J.J.: Some Jottings
by Sundara Ramaswamy
translated by A.R.Venkatachalapathy
Novel as critique - A.R.Venkatachalapathy
This article draws from the introduction to J.J.: Some Jottings
by Sundara Ramaswamy
It was in my 15th year, in the
summer holidays after my 11th standard examination (1983), I
first read J.J.: Some Jottings. J.J.'s mocking query, "Has
Sivakami Ammal yet fulfilled her vow?" still rings in my ears.
(An allusion to the immensely popular historical romance of
Kalki, Sivakami's Vow; this 1000-plus-page novel, originally
serialised for many years in the weekly Kalki, revolves around
the vow made by Sivakami, the danseuse and lady love of the
Pallava king Narasimhavarman, when she is captured by the
Chalukya king.) Like many readers of my, and subsequent,
generations, I have read J.J. in full many times over, and
dipped into it at random in moments of gloom and emptiness.
Being a curious amalgam of Cherthalai Krishna Iyer,
Thamaraikkani, Mullaikkal Madhavan Nair and much else, I never
quite agreed with much of what Sundara Ramaswamy said. But a
running inner dialogue with him has continued. One of the few
writers I wished to meet in person, since my first meeting with
him in 1986, the dialogue has proceeded enriching me. In a
sense, this translation has been a rite of passage, a coming to
terms with my own intellectual development.
The Tamils have not the stomach for ideas dressed
up as literature. J.J.: Some Jottings is a single sparrow in the
Tamil literary-intellectual summer.
Despite its literary brilliance, it is very much a
novel of ideas. Structured as a posthumous fictional biography of a
Malayalam writer authored by a Tamil writer, its publication in 1981
created a literary sensation with its overt intellectualism.

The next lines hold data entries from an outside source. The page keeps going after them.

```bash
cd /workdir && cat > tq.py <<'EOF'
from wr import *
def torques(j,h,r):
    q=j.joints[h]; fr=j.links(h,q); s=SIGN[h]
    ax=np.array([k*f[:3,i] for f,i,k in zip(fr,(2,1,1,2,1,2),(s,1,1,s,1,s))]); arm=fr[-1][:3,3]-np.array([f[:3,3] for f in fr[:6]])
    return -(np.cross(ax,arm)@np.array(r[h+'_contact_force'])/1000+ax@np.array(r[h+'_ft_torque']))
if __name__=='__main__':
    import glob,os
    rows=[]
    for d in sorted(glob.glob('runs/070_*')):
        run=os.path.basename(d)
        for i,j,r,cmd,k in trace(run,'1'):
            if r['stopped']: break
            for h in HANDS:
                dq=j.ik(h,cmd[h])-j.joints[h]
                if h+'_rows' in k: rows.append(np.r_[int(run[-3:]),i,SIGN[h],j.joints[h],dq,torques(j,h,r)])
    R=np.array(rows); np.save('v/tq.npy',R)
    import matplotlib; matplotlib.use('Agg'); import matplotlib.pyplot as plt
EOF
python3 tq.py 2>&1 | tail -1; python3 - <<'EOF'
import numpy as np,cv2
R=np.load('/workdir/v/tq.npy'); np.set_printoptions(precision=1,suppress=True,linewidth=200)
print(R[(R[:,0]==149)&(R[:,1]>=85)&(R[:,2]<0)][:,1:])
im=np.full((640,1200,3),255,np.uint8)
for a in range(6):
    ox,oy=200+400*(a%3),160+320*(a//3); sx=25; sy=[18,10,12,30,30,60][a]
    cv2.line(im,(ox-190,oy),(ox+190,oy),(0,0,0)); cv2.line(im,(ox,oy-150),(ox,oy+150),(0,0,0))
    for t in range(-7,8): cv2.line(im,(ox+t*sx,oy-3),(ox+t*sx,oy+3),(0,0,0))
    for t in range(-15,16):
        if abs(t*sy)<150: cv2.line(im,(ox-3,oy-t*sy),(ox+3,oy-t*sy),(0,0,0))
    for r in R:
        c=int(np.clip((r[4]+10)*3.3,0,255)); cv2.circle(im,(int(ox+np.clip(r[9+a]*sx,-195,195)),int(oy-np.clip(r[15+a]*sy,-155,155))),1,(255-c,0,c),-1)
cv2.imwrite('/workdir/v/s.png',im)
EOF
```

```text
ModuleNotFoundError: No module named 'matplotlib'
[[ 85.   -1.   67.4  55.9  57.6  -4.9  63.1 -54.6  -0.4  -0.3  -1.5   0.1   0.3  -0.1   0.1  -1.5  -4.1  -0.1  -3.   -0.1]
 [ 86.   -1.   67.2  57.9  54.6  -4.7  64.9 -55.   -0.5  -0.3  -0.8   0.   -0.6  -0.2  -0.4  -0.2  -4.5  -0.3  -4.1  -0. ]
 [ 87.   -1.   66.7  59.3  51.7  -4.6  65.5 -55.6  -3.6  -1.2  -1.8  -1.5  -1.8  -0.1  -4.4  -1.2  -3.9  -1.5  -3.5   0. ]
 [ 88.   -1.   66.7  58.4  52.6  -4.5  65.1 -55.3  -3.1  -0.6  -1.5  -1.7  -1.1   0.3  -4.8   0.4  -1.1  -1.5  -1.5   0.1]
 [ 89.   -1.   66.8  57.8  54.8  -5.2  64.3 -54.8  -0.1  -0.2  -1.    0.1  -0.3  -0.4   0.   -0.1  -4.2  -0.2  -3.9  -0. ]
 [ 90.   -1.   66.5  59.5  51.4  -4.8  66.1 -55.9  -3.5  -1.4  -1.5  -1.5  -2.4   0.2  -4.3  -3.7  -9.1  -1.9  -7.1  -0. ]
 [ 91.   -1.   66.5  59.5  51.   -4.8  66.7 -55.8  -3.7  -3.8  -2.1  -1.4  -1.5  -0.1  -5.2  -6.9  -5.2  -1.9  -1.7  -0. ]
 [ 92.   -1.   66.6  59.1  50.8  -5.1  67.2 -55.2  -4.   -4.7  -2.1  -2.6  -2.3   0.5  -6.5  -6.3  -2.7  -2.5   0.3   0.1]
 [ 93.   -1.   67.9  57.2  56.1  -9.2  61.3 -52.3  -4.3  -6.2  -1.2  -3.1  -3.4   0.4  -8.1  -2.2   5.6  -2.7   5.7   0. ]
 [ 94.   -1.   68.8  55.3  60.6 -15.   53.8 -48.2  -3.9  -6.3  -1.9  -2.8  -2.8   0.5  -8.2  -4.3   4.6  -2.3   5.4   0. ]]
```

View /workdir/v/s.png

Bilingualism (or even trilingualism) is widespread in Indian culture
maintains The Anthropological Survey of India's Peoples of India.

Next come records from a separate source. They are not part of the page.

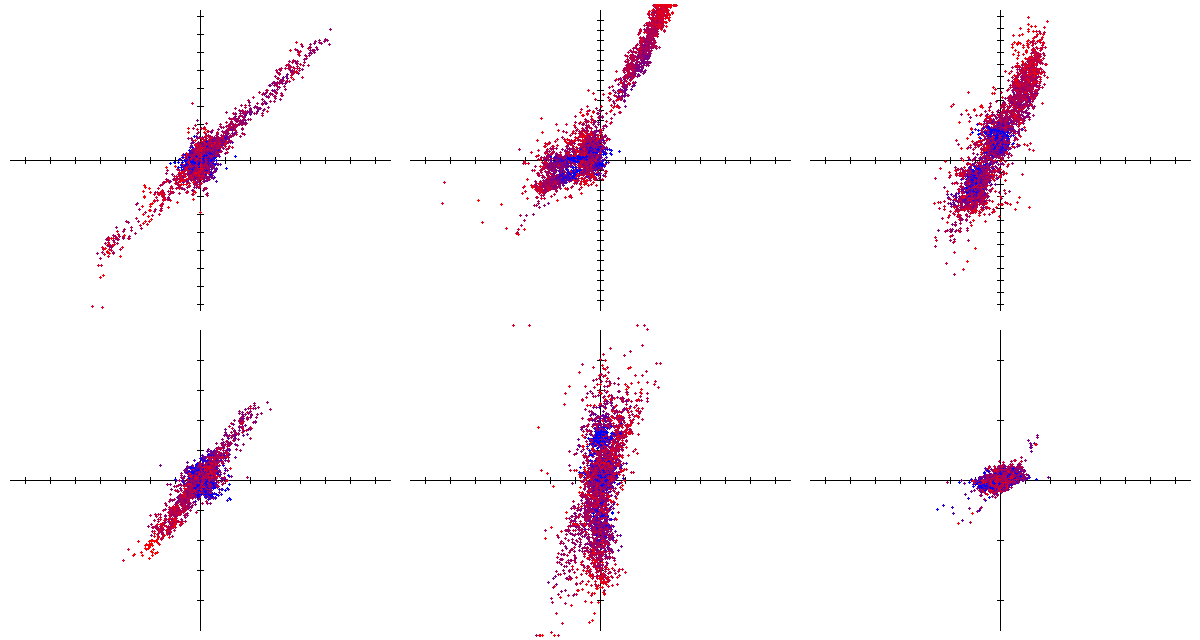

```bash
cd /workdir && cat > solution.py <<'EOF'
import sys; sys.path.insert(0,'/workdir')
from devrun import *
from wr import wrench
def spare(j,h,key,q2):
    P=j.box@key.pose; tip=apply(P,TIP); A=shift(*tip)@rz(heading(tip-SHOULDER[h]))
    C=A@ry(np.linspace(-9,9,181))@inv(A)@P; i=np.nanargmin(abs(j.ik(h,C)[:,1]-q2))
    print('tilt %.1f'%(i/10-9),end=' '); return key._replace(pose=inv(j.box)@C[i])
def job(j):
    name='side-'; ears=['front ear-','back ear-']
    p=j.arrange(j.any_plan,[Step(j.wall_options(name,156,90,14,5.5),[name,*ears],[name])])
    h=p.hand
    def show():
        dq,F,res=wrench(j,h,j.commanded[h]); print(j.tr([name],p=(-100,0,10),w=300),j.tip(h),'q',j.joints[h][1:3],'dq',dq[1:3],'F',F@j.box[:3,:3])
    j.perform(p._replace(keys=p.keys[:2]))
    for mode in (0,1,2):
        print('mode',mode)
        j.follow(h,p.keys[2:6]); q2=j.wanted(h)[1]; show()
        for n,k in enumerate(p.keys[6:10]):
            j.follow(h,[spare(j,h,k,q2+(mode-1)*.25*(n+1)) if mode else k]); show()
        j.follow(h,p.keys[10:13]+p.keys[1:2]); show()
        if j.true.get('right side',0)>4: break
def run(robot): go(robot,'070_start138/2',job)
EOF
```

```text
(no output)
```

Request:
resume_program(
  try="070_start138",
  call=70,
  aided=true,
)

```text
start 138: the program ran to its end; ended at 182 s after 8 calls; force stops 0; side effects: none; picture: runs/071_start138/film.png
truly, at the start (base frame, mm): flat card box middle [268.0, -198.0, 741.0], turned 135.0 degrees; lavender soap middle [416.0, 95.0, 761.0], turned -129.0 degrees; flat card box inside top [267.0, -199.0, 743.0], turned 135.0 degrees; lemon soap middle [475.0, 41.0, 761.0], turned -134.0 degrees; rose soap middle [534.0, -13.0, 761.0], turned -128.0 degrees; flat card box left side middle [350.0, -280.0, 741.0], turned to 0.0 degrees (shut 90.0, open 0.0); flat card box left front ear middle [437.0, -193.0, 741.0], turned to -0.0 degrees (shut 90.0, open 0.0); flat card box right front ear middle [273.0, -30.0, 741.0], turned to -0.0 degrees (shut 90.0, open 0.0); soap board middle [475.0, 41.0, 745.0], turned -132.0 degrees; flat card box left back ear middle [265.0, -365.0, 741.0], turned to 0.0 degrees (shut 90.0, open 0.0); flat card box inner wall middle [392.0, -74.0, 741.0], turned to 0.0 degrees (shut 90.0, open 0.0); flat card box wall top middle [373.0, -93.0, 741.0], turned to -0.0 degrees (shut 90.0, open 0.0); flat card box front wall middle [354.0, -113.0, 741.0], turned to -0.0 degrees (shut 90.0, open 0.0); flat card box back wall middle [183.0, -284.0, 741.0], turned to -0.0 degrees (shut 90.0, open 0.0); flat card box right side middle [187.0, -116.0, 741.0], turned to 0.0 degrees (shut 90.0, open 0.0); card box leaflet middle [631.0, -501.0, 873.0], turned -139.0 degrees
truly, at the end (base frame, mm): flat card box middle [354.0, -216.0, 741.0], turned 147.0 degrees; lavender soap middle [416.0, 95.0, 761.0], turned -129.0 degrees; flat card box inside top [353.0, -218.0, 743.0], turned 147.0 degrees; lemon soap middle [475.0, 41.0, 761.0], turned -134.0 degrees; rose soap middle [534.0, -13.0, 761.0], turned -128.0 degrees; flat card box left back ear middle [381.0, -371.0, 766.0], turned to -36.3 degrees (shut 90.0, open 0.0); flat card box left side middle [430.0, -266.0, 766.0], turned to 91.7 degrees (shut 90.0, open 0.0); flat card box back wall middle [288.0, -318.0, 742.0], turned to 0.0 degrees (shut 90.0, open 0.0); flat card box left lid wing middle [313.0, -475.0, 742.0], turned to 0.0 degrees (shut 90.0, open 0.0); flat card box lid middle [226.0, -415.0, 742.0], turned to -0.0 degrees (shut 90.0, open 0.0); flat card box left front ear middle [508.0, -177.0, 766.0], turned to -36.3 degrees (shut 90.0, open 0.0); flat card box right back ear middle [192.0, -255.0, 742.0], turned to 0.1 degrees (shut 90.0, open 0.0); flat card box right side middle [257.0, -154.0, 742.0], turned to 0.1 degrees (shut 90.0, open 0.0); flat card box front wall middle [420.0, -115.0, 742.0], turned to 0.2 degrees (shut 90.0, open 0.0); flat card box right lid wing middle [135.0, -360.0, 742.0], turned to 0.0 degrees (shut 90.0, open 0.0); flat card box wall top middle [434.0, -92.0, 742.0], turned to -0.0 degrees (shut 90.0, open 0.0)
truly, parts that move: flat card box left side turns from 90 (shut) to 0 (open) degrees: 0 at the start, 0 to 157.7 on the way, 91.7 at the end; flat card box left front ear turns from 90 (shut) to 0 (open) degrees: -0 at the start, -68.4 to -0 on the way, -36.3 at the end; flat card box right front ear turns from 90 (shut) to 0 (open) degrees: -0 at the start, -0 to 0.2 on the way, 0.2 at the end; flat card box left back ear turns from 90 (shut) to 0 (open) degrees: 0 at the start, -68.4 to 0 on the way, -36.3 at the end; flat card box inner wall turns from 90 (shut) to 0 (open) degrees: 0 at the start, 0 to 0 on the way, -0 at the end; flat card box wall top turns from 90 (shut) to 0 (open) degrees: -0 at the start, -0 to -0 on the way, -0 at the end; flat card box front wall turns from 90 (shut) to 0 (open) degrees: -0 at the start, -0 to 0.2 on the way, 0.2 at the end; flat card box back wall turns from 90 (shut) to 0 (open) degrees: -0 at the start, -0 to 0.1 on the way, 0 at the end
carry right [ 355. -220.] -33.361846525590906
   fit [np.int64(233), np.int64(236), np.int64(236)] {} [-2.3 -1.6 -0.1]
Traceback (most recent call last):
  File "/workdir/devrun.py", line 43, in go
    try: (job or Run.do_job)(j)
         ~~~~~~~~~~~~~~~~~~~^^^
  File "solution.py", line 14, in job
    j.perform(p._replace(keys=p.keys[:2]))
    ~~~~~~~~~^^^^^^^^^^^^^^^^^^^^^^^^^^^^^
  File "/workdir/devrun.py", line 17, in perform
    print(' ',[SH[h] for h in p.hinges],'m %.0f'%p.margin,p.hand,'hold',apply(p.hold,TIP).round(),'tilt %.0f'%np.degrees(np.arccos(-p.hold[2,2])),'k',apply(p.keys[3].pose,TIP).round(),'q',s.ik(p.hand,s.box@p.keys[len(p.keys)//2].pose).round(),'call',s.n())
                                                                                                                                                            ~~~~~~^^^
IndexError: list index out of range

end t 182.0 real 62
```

But a non-English bilingualism is hard to come by in the Indian
world of letters. In this state of affairs, J.J.: Some Jottings
calls for some explanation for which we need to turn to Sundara
Ramaswamy's life.
Sundara Ramaswamy was born in 1931 in Nagercoil, then part of the
princely state of Travancore. (Travancore was reorganised as part of
the modern Kerala state with Tamil speaking regions joining the then
Madras State, now Tamil Nadu, in 1956. Some of these events find
echo in his first novel, Puliyamarathin Kathai.) He grew up in
Kottayam, then in central Travancore, until he was eight or nine,
when his family moved to Nagercoil in 1939 just as the news of the
World War was breaking out. (His third novel, Kuzhandhaigal Pengal
Aangal is set in this world.) Since then, Sundara Ramaswamy has
lived in the town of Nagercoil, described once as "the last outpost
of Indian literature".
Nagercoil, the headquarters of Kanyakumari district, is at the
cultural intersection of Tamil Nadu and Kerala. Sundara Ramaswamy
grew up "half-knowing" Malayalam, Sanskrit and English. An attack of
juvenile arthritis and subsequent indifferent health saw him barely
reach school final. Tamil, which he uses with such mastery and
nuance, he did not learn until he was about 18. As a young Malayalam
critic has observed, Sundara Ramaswamy was introduced to most
Malayalam writers "at the first signs of the dawn of modernism in
Malayalam literature". In fact, his first literary endeavour was to
translate Thakazhi Sivasankara Pillai's Thottiyude Magan (Thottiyin
Magan — The Scavenger's Son) into Tamil.
Sundara Ramaswamy's literary debut, in late 1951, was made with the
publication of an edited volume in memory of Pudumaippithan
(1906-1948), who has been an undying influence on his work. Readers
can notice more than one reference to Pudumaippithan in J.J.: Some
Jottings. Further, many readers and critics have sought to uncover
traces of Pudumaippithan in the figure of J.J.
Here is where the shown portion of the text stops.